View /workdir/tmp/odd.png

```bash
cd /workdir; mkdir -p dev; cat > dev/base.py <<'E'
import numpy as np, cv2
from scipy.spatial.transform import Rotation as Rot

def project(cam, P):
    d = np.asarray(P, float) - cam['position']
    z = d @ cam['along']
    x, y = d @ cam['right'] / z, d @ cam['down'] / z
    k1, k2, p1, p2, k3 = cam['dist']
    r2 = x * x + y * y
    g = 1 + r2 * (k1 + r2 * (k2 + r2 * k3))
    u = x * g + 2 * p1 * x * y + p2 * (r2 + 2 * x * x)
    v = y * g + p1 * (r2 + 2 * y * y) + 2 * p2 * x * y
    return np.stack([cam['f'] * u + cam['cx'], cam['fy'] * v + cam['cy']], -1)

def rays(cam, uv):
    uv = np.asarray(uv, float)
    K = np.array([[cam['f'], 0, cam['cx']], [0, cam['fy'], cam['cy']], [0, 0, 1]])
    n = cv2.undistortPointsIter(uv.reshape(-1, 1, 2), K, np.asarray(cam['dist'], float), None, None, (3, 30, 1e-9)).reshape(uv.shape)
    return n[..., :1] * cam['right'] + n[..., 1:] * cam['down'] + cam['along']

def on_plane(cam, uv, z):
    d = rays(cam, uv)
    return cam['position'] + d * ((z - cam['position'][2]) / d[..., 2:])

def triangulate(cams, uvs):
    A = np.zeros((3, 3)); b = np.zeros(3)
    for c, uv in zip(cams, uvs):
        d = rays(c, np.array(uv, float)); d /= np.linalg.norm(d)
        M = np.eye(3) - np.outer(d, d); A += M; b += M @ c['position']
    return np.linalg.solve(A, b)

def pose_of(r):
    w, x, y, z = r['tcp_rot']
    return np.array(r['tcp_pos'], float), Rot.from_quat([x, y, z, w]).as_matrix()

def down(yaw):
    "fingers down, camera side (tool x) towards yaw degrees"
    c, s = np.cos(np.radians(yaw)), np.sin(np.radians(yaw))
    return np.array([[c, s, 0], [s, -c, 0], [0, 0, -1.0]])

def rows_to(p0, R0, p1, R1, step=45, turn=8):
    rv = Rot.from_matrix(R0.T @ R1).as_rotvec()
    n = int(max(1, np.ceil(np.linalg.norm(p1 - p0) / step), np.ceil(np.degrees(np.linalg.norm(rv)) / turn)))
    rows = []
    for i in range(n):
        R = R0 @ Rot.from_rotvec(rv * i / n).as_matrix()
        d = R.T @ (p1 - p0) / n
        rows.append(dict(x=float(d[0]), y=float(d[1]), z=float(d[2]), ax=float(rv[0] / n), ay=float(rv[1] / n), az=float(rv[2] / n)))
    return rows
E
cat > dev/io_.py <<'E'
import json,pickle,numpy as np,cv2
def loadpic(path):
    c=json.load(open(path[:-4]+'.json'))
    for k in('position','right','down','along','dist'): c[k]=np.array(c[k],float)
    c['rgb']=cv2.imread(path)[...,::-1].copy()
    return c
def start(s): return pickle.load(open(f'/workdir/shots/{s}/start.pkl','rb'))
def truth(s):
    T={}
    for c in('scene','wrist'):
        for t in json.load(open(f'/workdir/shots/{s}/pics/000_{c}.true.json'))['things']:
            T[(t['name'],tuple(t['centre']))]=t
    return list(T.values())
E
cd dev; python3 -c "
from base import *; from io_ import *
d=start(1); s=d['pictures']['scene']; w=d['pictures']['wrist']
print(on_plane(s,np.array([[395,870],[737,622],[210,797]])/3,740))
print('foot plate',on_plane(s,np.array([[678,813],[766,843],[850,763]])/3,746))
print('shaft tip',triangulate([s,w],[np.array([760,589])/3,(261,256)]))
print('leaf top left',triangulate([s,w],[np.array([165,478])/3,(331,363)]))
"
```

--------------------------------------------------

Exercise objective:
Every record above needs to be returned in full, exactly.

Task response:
View /workdir/tmp/odd.png

```bash
cd /workdir; mkdir -p dev; cat > dev/base.py <<'E'
import numpy as np, cv2
from scipy.spatial.transform import Rotation as Rot

def project(cam, P):
    d = np.asarray(P, float) - cam['position']
    z = d @ cam['along']
    x, y = d @ cam['right'] / z, d @ cam['down'] / z
    k1, k2, p1, p2, k3 = cam['dist']
    r2 = x * x + y * y
    g = 1 + r2 * (k1 + r2 * (k2 + r2 * k3))
    u = x * g + 2 * p1 * x * y + p2 * (r2 + 2 * x * x)
    v = y * g + p1 * (r2 + 2 * y * y) + 2 * p2 * x * y
    return np.stack([cam['f'] * u + cam['cx'], cam['fy'] * v + cam['cy']], -1)

def rays(cam, uv):
    uv = np.asarray(uv, float)
    K = np.array([[cam['f'], 0, cam['cx']], [0, cam['fy'], cam['cy']], [0, 0, 1]])
    n = cv2.undistortPointsIter(uv.reshape(-1, 1, 2), K, np.asarray(cam['dist'], float), None, None, (3, 30, 1e-9)).reshape(uv.shape)
    return n[..., :1] * cam['right'] + n[..., 1:] * cam['down'] + cam['along']

def on_plane(cam, uv, z):
    d = rays(cam, uv)
    return cam['position'] + d * ((z - cam['position'][2]) / d[..., 2:])

def triangulate(cams, uvs):
    A = np.zeros((3, 3)); b = np.zeros(3)
    for c, uv in zip(cams, uvs):
        d = rays(c, np.array(uv, float)); d /= np.linalg.norm(d)
        M = np.eye(3) - np.outer(d, d); A += M; b += M @ c['position']
    return np.linalg.solve(A, b)

def pose_of(r):
    w, x, y, z = r['tcp_rot']
    return np.array(r['tcp_pos'], float), Rot.from_quat([x, y, z, w]).as_matrix()

def down(yaw):
    "fingers down, camera side (tool x) towards yaw degrees"
    c, s = np.cos(np.radians(yaw)), np.sin(np.radians(yaw))
    return np.array([[c, s, 0], [s, -c, 0], [0, 0, -1.0]])

def rows_to(p0, R0, p1, R1, step=45, turn=8):
    rv = Rot.from_matrix(R0.T @ R1).as_rotvec()
    n = int(max(1, np.ceil(np.linalg.norm(p1 - p0) / step), np.ceil(np.degrees(np.linalg.norm(rv)) / turn)))
    rows = []
    for i in range(n):
        R = R0 @ Rot.from_rotvec(rv * i / n).as_matrix()
        d = R.T @ (p1 - p0) / n
        rows.append(dict(x=float(d[0]), y=float(d[1]), z=float(d[2]), ax=float(rv[0] / n), ay=float(rv[1] / n), az=float(rv[2] / n)))
    return rows
E
cat > dev/io_.py <<'E'
import json,pickle,numpy as np,cv2
def loadpic(path):
    c=json.load(open(path[:-4]+'.json'))
    for k in('position','right','down','along','dist'): c[k]=np.array(c[k],float)
    c['rgb']=cv2.imread(path)[...,::-1].copy()
    return c
def start(s): return pickle.load(open(f'/workdir/shots/{s}/start.pkl','rb'))
def truth(s):
    T={}
    for c in('scene','wrist'):
        for t in json.load(open(f'/workdir/shots/{s}/pics/000_{c}.true.json'))['things']:
            T[(t['name'],tuple(t['centre']))]=t
    return list(T.values())
E
cd dev; python3 -c "
from base import *; from io_ import *
d=start(1); s=d['pictures']['scene']; w=d['pictures']['wrist']
print(on_plane(s,np.array([[395,870],[737,622],[210,797]])/3,740))
print('foot plate',on_plane(s,np.array([[678,813],[766,843],[850,763]])/3,746))
print('shaft tip',triangulate([s,w],[np.array([760,589])/3,(261,256)]))
print('leaf top left',triangulate([s,w],[np.array([165,478])/3,(331,363)]))
"
```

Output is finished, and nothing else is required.